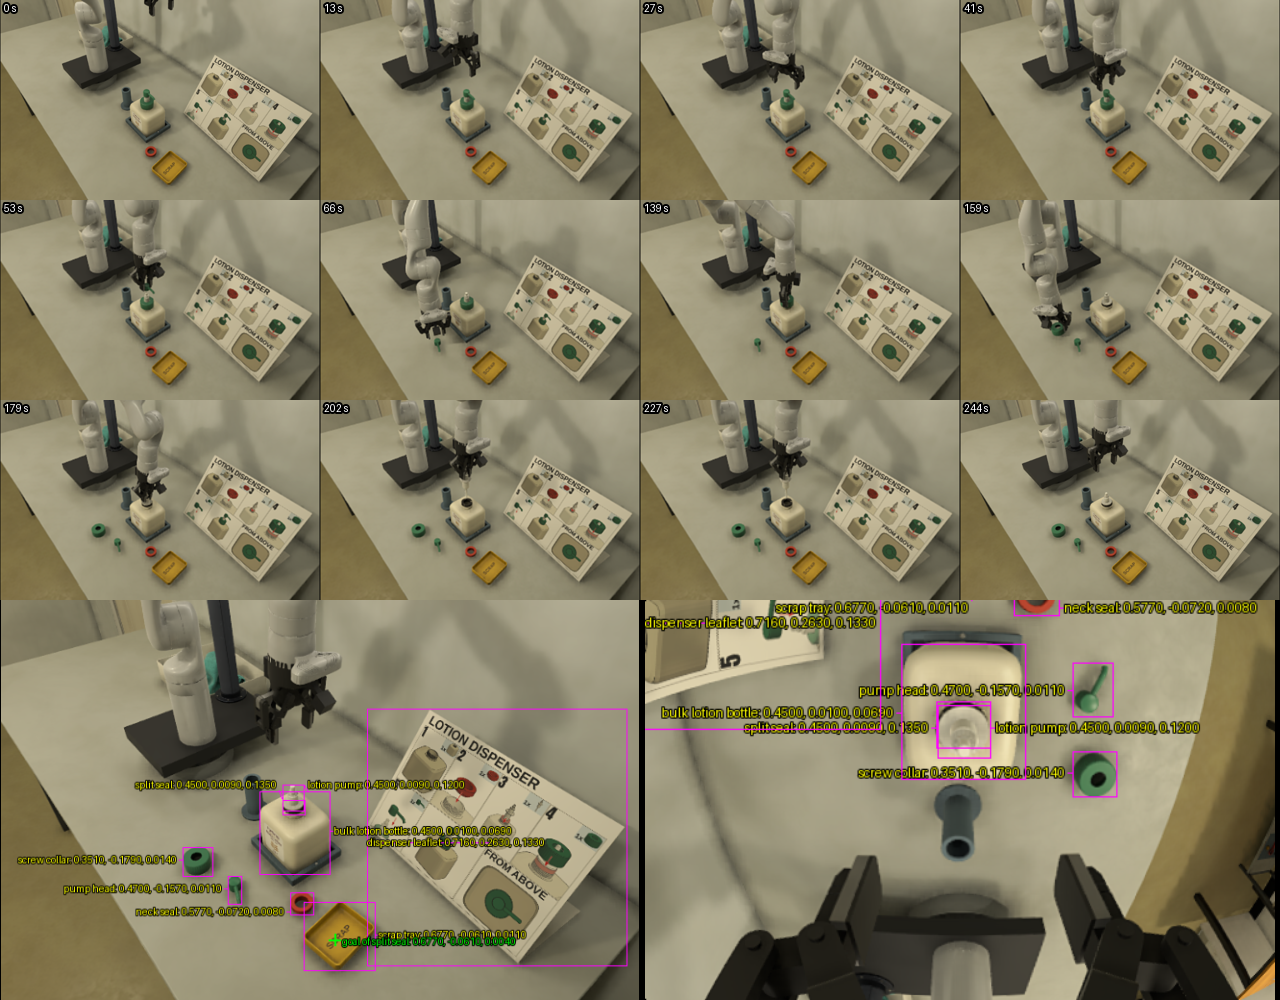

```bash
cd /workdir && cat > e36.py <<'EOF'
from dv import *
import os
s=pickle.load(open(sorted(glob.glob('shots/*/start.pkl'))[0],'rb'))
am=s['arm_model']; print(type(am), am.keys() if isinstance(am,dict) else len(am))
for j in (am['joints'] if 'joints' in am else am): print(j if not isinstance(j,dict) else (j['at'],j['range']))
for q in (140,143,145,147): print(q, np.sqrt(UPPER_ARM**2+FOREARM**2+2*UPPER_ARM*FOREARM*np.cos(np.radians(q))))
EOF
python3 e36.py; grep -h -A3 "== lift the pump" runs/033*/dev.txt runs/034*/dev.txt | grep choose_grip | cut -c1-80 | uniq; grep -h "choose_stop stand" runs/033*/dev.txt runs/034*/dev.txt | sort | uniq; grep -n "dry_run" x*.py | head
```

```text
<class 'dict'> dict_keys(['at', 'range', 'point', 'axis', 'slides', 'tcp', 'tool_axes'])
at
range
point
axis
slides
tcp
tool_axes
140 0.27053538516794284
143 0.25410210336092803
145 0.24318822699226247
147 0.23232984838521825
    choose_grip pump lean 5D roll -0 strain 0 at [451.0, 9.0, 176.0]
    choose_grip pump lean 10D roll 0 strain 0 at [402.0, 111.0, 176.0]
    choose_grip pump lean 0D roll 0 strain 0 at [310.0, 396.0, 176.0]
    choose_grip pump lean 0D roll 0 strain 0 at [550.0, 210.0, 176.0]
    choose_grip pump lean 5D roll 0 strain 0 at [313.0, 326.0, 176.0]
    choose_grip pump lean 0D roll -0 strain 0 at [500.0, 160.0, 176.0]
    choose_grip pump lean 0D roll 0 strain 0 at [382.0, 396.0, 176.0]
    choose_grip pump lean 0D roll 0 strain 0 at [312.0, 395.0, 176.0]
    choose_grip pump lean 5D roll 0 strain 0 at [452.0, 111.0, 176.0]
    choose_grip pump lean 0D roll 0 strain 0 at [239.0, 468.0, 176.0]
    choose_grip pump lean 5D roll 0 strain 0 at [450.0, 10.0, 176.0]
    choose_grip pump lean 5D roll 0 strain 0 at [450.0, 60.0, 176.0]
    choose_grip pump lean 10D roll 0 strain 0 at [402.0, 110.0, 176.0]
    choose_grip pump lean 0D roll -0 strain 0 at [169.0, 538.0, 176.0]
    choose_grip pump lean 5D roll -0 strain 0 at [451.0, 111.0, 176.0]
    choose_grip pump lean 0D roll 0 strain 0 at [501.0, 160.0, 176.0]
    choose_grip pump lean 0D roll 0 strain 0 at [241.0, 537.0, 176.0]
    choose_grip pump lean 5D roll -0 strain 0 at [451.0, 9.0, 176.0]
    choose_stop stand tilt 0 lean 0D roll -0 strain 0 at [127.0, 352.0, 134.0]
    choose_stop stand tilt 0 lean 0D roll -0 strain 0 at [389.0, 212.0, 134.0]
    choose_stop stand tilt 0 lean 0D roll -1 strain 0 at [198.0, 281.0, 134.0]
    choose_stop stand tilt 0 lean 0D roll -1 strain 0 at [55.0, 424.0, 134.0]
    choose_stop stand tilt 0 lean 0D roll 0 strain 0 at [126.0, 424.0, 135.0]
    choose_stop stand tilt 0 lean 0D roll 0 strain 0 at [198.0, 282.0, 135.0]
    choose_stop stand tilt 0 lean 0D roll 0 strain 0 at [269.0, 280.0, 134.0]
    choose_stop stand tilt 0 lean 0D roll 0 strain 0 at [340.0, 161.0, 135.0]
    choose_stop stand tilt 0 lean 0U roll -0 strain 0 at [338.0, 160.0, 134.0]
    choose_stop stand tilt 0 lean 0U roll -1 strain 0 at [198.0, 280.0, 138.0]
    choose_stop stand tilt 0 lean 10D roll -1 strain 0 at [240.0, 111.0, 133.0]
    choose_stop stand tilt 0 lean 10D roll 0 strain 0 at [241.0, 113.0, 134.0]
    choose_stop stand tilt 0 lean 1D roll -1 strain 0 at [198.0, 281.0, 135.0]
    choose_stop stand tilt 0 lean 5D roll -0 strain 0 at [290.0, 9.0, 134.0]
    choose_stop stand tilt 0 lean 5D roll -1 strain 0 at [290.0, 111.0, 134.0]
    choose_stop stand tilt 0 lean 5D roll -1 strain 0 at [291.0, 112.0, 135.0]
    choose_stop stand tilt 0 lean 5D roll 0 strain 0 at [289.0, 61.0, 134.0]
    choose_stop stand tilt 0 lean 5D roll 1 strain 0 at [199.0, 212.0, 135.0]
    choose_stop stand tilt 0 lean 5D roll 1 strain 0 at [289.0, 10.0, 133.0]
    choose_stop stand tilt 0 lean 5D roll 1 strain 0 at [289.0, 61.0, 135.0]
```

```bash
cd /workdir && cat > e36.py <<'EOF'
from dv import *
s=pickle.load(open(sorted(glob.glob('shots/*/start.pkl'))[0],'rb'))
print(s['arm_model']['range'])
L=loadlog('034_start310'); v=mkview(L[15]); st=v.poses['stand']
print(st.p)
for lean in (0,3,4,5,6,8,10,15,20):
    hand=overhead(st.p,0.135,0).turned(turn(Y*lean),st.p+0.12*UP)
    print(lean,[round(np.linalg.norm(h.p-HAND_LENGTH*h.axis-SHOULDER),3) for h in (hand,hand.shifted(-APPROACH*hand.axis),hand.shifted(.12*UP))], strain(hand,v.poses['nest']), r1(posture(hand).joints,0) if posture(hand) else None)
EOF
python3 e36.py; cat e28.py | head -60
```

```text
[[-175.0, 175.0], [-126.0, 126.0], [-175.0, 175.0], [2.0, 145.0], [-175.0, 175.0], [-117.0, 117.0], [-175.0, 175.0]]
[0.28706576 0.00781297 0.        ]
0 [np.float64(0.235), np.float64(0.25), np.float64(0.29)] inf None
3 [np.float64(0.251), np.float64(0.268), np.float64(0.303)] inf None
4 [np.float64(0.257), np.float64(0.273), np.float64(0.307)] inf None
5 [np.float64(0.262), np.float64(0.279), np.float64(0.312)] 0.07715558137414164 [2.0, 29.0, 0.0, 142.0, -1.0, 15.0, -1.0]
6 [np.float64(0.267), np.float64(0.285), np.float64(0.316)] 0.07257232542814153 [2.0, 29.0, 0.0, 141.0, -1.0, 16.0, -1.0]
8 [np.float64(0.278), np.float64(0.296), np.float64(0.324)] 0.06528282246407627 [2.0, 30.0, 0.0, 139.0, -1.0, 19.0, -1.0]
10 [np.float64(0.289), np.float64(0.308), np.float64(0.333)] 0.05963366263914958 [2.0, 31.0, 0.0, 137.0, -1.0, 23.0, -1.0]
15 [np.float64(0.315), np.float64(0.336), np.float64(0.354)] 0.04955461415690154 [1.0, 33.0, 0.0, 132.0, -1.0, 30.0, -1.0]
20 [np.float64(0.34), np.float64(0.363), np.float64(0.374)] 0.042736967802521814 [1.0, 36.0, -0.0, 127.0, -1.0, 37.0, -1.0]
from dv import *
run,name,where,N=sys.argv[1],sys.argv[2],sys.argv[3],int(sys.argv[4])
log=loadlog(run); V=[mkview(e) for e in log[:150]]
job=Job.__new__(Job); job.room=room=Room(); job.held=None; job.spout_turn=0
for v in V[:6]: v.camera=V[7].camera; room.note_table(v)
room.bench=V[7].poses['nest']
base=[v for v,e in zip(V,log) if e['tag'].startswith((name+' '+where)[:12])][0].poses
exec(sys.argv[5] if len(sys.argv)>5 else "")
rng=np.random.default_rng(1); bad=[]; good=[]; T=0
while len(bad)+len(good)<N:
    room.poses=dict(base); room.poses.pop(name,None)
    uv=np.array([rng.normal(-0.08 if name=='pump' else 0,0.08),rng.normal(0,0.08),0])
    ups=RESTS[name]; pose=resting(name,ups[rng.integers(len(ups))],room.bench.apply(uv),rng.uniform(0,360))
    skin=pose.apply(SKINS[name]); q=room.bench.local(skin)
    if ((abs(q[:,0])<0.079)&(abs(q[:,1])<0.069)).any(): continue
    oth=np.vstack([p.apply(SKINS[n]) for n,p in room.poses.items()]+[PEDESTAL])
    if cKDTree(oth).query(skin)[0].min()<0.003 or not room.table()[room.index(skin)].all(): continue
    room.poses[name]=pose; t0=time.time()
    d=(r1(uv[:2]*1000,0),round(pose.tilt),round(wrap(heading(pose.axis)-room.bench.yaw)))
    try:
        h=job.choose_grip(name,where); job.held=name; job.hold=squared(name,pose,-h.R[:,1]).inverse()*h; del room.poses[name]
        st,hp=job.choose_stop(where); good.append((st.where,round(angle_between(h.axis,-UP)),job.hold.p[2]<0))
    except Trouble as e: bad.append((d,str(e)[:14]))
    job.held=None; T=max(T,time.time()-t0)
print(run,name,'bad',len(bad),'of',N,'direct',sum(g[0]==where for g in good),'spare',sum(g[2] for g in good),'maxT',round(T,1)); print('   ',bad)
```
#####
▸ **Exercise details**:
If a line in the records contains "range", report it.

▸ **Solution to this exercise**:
for j in (am['joints'] if 'joints' in am else am): print(j if not isinstance(j,dict) else (j['at'],j['range']))
<class 'dict'> dict_keys(['at', 'range', 'point', 'axis', 'slides', 'tcp', 'tool_axes'])
range
print(s['arm_model']['range'])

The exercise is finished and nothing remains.